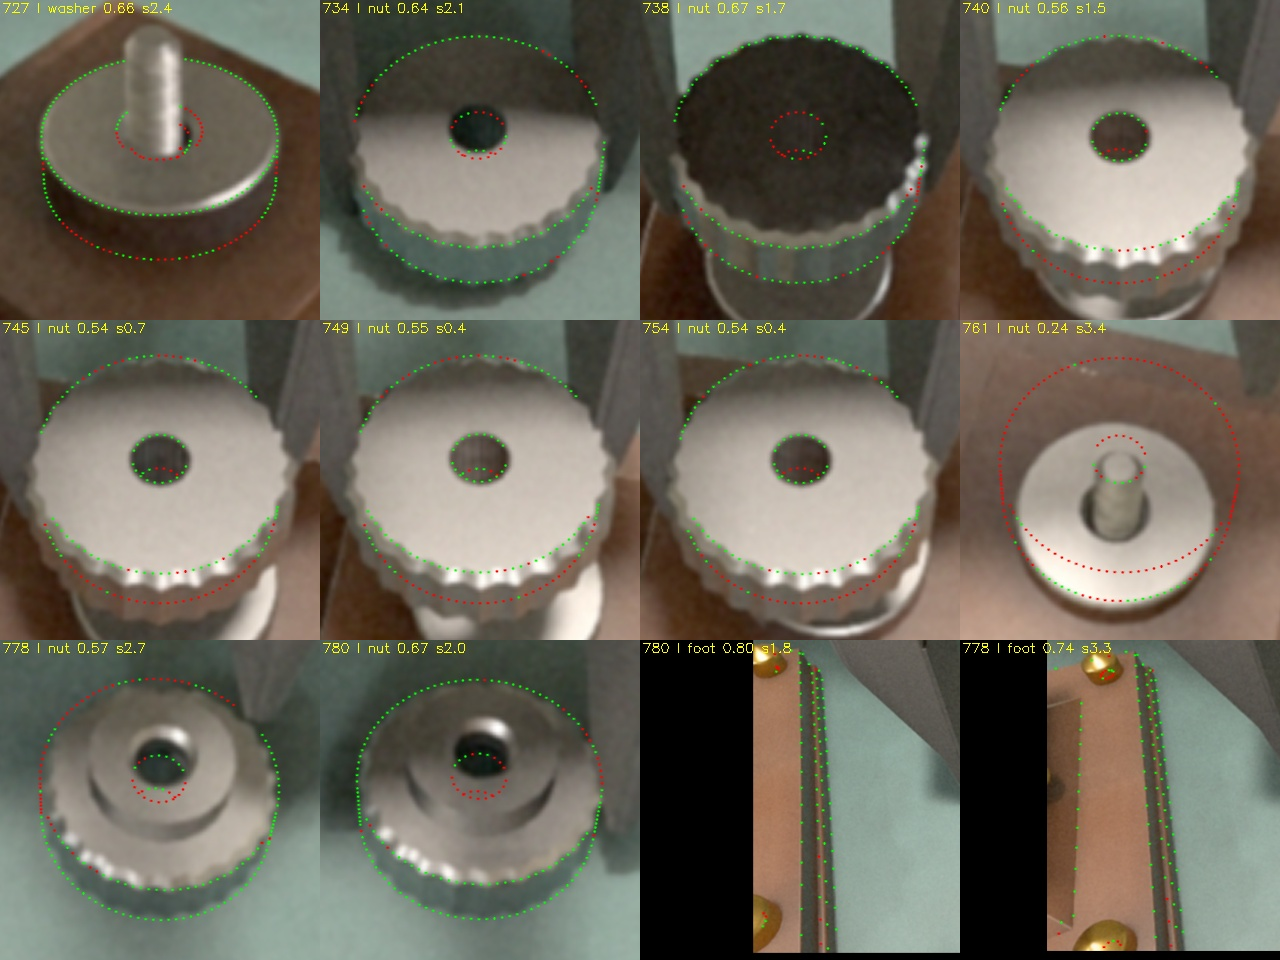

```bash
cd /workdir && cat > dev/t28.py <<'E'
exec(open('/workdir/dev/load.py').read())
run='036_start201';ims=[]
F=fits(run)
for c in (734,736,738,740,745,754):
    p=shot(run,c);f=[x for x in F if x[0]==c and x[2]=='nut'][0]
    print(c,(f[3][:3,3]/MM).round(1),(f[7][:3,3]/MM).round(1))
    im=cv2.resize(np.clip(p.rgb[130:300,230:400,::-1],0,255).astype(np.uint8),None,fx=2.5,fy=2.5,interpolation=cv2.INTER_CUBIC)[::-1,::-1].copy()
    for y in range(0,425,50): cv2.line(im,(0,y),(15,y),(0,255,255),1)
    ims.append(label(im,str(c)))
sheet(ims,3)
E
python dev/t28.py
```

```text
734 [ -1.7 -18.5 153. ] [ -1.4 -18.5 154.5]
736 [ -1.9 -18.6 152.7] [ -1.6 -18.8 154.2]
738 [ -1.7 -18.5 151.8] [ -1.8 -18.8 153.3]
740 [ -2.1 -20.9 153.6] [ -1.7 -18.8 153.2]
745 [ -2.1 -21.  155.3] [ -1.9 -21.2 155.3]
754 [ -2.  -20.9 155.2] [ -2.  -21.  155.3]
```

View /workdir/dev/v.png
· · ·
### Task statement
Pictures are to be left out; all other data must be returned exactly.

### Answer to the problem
```bash
cd /workdir && cat > dev/t28.py <<'E'
exec(open('/workdir/dev/load.py').read())
run='036_start201';ims=[]
F=fits(run)
for c in (734,736,738,740,745,754):
    p=shot(run,c);f=[x for x in F if x[0]==c and x[2]=='nut'][0]
    print(c,(f[3][:3,3]/MM).round(1),(f[7][:3,3]/MM).round(1))
    im=cv2.resize(np.clip(p.rgb[130:300,230:400,::-1],0,255).astype(np.uint8),None,fx=2.5,fy=2.5,interpolation=cv2.INTER_CUBIC)[::-1,::-1].copy()
    for y in range(0,425,50): cv2.line(im,(0,y),(15,y),(0,255,255),1)
    ims.append(label(im,str(c)))
sheet(ims,3)
E
python dev/t28.py
```

```text
734 [ -1.7 -18.5 153. ] [ -1.4 -18.5 154.5]
736 [ -1.9 -18.6 152.7] [ -1.6 -18.8 154.2]
738 [ -1.7 -18.5 151.8] [ -1.8 -18.8 153.3]
740 [ -2.1 -20.9 153.6] [ -1.7 -18.8 153.2]
745 [ -2.1 -21.  155.3] [ -1.9 -21.2 155.3]
754 [ -2.  -20.9 155.2] [ -2.  -21.  155.3]
```

View /workdir/dev/v.png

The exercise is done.